(AGENPARL) - Roma, 20 Marzo 2026 -
La tecnologia 5G, la quinta generazione di connessione radiomobile, consente un forte miglioramento della qualità della connettività rispetto agli standard precedenti e permette interazioni che richiedono tempi di latenza molto più ridotti. E’ una tecnologia il cui sviluppo è considerato strategico, sin dalla XVII legislatura, per le innumerevoli possibilità e applicazioni operative che offre, non soltanto sul terreno delle comunicazioni strettamente intese: consente, a esempio, nuovi servizi quali l’Internet of Things (IoT), le c.d. comunicazioni M2M (Machine to Machine), nonché i servizi di trasmissione e comunicazione in situazioni di emergenza e di pubblica sicurezza. Di qui la necessità dell’intervento pubblico.

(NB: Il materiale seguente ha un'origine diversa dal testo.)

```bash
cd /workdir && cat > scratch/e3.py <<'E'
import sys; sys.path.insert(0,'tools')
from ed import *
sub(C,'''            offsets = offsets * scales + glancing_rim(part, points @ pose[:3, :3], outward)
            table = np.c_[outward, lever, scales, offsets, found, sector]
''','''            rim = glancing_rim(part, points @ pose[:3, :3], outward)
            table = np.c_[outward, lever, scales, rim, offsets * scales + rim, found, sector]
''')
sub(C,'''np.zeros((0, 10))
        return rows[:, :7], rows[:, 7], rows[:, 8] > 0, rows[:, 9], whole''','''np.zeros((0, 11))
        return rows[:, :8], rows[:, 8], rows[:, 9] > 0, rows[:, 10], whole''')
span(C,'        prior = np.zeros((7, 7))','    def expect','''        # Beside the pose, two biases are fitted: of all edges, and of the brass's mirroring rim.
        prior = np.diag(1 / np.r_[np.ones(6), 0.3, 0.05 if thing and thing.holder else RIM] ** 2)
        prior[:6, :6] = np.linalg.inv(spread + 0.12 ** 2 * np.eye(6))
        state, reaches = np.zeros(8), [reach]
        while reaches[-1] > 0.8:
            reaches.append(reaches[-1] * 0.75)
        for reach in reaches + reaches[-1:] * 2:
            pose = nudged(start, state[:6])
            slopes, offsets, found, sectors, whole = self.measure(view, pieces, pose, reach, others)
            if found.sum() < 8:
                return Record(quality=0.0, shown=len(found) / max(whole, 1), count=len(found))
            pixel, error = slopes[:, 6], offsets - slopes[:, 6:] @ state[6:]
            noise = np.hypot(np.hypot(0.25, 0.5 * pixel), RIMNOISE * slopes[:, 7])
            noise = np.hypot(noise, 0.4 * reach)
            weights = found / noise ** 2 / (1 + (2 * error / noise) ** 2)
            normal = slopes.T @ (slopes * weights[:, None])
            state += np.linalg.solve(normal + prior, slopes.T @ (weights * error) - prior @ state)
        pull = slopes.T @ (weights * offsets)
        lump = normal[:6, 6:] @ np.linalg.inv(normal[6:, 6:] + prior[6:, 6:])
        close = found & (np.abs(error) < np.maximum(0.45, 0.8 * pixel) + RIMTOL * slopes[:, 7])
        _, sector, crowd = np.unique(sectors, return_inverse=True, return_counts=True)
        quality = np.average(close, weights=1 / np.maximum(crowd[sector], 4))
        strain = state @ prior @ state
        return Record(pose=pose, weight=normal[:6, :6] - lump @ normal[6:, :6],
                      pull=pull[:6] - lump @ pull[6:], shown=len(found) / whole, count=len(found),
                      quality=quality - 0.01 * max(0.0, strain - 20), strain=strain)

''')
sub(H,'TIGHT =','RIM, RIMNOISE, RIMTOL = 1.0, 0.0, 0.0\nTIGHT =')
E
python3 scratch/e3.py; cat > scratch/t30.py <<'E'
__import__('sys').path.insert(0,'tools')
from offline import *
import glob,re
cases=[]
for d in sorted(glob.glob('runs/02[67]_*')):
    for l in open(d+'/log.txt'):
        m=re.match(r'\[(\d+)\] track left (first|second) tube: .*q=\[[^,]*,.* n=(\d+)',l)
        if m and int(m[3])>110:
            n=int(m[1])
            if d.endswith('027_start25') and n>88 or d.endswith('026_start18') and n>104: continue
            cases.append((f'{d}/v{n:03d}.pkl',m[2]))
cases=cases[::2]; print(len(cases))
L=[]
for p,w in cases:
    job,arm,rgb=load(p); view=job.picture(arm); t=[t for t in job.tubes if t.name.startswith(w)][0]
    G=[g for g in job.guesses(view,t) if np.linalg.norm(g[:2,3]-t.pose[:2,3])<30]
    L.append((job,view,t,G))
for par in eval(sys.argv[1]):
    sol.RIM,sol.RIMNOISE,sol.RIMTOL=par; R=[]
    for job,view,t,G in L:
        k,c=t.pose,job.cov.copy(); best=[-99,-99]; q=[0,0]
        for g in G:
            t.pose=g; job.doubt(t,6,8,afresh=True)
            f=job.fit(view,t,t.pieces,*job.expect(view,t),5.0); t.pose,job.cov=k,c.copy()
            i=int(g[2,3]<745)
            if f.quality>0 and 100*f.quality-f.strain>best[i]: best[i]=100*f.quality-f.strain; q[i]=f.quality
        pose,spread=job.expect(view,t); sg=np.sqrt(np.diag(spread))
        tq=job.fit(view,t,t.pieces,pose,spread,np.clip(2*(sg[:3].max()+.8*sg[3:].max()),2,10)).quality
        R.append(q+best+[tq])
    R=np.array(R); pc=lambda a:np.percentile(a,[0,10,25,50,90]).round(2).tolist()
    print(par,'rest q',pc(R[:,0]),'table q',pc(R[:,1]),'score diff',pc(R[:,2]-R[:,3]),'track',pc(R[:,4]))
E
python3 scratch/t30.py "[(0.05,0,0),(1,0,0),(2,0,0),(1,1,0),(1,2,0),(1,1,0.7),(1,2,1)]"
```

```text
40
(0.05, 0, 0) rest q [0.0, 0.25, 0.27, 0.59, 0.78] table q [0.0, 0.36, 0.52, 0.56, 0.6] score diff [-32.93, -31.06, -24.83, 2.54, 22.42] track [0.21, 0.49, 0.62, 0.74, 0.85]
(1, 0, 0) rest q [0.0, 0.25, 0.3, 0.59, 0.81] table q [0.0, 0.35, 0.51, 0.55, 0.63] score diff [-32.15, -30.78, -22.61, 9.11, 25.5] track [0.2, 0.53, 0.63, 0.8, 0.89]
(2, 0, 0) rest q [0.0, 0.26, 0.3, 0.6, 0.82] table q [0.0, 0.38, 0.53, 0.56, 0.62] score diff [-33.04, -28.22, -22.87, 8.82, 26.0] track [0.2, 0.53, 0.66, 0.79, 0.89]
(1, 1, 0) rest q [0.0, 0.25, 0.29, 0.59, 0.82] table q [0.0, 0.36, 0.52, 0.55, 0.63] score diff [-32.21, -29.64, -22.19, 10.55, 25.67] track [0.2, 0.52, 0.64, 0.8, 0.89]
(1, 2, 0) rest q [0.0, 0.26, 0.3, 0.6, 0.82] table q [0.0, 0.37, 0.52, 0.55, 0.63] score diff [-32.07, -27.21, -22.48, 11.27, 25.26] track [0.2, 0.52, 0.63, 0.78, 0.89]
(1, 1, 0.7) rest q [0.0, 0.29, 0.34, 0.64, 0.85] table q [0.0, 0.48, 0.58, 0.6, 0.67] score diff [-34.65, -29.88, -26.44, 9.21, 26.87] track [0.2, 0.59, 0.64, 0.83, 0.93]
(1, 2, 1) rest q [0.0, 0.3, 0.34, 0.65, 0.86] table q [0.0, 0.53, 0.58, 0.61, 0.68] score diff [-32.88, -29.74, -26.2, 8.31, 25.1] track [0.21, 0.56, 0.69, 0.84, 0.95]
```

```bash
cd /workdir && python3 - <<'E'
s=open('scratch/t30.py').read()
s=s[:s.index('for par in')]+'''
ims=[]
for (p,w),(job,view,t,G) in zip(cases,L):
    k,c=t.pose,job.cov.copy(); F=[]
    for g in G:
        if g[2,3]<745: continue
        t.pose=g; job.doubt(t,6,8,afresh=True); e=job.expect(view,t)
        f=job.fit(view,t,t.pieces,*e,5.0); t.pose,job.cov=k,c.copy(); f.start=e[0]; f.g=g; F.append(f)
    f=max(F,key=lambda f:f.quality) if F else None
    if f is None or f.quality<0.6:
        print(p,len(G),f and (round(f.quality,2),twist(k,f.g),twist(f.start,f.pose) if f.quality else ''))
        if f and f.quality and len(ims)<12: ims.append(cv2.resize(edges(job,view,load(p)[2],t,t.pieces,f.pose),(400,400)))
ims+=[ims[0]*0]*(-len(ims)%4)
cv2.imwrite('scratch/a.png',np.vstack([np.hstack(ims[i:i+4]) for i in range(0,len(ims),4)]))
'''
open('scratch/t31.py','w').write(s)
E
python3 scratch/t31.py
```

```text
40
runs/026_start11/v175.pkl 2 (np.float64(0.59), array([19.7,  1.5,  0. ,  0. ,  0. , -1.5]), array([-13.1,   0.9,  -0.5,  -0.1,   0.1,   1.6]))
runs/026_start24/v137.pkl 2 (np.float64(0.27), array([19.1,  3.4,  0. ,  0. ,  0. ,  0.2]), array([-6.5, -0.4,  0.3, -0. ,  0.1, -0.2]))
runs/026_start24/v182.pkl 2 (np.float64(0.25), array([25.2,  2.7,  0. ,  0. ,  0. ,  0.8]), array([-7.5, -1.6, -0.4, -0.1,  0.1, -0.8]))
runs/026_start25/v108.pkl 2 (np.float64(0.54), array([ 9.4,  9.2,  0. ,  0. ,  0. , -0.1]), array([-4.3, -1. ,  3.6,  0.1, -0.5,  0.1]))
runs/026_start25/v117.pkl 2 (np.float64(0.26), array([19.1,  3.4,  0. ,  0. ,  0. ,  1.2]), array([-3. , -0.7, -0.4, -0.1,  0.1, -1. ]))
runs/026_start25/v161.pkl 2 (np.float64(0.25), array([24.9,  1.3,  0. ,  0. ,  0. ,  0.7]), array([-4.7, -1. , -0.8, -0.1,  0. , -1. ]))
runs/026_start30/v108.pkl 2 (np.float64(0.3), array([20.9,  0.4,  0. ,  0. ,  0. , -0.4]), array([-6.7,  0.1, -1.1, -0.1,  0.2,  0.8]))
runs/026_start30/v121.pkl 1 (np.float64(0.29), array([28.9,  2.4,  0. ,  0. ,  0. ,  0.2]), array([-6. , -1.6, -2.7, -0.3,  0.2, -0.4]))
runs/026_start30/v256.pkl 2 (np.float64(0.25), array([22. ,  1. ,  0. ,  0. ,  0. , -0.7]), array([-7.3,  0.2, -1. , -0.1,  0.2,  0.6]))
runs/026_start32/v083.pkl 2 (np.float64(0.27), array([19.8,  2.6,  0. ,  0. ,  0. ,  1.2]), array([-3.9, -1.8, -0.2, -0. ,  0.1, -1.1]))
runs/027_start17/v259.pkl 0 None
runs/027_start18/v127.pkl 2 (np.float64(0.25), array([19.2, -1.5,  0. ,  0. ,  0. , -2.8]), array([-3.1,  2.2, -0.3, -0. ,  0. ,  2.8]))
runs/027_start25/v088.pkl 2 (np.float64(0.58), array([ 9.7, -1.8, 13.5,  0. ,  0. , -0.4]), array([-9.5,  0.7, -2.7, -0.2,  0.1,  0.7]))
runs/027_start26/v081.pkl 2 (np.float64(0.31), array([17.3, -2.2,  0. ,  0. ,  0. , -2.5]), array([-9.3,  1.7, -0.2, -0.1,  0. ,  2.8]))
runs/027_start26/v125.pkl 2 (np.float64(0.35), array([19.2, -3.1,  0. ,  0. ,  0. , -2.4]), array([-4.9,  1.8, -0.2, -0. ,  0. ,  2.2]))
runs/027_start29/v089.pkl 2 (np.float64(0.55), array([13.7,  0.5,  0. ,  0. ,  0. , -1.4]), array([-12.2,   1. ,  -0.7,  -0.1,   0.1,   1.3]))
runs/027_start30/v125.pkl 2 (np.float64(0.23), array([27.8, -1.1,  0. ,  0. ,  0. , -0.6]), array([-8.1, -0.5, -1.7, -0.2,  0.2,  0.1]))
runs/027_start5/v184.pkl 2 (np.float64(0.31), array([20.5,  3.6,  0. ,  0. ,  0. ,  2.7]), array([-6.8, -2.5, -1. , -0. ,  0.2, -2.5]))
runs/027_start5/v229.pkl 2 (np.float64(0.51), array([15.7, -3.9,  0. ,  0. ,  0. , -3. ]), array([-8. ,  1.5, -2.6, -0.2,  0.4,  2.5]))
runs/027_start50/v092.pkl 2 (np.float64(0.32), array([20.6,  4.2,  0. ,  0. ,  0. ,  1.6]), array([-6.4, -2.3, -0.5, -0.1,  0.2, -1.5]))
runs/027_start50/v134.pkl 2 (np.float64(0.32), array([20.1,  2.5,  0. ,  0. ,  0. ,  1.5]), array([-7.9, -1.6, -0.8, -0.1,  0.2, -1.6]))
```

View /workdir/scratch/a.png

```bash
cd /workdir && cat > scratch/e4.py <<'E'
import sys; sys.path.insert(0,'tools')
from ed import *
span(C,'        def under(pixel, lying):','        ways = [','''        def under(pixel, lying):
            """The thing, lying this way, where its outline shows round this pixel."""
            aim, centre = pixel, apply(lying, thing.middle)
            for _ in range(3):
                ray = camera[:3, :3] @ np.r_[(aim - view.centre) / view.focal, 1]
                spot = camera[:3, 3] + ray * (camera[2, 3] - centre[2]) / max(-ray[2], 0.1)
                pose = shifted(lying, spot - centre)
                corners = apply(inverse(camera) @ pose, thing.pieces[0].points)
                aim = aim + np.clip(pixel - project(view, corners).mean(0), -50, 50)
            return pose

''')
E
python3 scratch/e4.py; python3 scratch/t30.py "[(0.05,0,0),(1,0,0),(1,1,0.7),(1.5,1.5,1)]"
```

Preliminare allo sviluppo del 5G è quello della banda ultralarga. In Italia si sono già svolte e concluse le gare per l’assegnazione dei diritti d’uso delle frequenze per il 5G (legge di bilancio per il 2018). Ciò è avvenuto nel quadro della Strategia per la crescita digitale 2014-2020, della Strategia italiana per la banda ultralarga e della nuova Strategia italiana per la banda ultralarga “Verso la Gigabit Society” con risorse sia nazionali sia dell’UE.
In tale ambito è stato anche istituito il Sistema informativo nazionale federato delle infrastrutture (SINFI) e sono state semplificate le procedure per la realizzazione delle infrastrutture per le reti in fibra ottica. E’ anche in corso di sviluppo una rete pubblica di wi-fi diffuso.
In materia di sicurezza delle reti e dei sistemi informativi nell’Unione europea, nella XVIII legislatura è stata attuata la direttiva UE 2016/1148 con il decreto legislativo n. 65 del 2018.(AGENPARL)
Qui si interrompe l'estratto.